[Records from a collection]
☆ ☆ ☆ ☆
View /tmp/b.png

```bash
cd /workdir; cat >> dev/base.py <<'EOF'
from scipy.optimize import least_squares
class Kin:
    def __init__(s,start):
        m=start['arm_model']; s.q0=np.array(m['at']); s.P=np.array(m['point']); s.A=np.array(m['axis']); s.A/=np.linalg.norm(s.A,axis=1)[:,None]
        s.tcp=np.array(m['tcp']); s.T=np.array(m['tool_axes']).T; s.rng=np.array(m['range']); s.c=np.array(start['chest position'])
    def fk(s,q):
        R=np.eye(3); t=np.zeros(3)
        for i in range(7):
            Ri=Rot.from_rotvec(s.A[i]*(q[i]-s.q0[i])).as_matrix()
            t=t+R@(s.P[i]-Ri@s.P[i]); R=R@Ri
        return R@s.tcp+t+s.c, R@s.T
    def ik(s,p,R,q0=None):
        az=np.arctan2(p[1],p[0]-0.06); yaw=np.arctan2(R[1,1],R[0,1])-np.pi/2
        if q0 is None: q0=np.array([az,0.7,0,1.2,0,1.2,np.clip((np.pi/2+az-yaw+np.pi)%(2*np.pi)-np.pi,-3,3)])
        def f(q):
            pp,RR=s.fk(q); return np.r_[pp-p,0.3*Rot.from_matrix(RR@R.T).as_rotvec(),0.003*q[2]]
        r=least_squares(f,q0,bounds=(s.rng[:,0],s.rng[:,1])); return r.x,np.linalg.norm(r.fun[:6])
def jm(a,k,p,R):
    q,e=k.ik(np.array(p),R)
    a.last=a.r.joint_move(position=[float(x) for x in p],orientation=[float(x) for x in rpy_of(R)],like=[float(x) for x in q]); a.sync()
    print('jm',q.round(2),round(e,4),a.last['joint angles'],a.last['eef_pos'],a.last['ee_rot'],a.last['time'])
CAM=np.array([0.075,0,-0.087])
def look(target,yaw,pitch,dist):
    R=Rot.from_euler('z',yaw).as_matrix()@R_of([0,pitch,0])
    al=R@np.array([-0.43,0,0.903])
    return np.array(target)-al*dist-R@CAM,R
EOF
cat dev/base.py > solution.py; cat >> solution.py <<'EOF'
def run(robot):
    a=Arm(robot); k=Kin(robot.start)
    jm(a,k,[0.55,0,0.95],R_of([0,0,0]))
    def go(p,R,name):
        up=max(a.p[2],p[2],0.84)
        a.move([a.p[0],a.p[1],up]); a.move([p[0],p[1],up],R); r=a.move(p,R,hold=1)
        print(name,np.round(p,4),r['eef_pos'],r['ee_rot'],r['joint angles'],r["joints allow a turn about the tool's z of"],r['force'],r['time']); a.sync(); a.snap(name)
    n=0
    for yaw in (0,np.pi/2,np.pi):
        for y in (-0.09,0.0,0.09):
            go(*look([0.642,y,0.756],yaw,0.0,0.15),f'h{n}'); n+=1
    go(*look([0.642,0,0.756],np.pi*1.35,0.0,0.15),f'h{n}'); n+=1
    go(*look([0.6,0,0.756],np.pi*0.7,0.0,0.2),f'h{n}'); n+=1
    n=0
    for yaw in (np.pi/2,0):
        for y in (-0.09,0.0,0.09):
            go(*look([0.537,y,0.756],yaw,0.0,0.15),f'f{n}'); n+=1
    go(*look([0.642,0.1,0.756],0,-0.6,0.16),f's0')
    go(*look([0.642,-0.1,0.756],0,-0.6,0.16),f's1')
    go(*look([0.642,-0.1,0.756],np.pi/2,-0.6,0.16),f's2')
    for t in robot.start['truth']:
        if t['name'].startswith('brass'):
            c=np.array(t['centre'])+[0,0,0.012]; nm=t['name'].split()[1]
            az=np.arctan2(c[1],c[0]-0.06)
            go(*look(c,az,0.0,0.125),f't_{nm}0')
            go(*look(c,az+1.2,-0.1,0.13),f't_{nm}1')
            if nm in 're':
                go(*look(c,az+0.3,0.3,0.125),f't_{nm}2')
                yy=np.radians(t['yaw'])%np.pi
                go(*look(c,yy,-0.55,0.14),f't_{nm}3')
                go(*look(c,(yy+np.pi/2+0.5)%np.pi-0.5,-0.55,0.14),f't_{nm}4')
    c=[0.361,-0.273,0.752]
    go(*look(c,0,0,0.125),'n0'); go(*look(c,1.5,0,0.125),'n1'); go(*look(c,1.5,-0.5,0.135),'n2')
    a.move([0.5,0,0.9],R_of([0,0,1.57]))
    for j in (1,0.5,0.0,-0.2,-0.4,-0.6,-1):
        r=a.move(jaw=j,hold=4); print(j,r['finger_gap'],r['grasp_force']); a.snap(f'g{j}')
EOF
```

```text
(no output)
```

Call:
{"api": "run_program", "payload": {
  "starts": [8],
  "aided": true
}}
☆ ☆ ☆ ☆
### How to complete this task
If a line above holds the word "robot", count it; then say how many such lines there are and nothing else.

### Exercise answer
3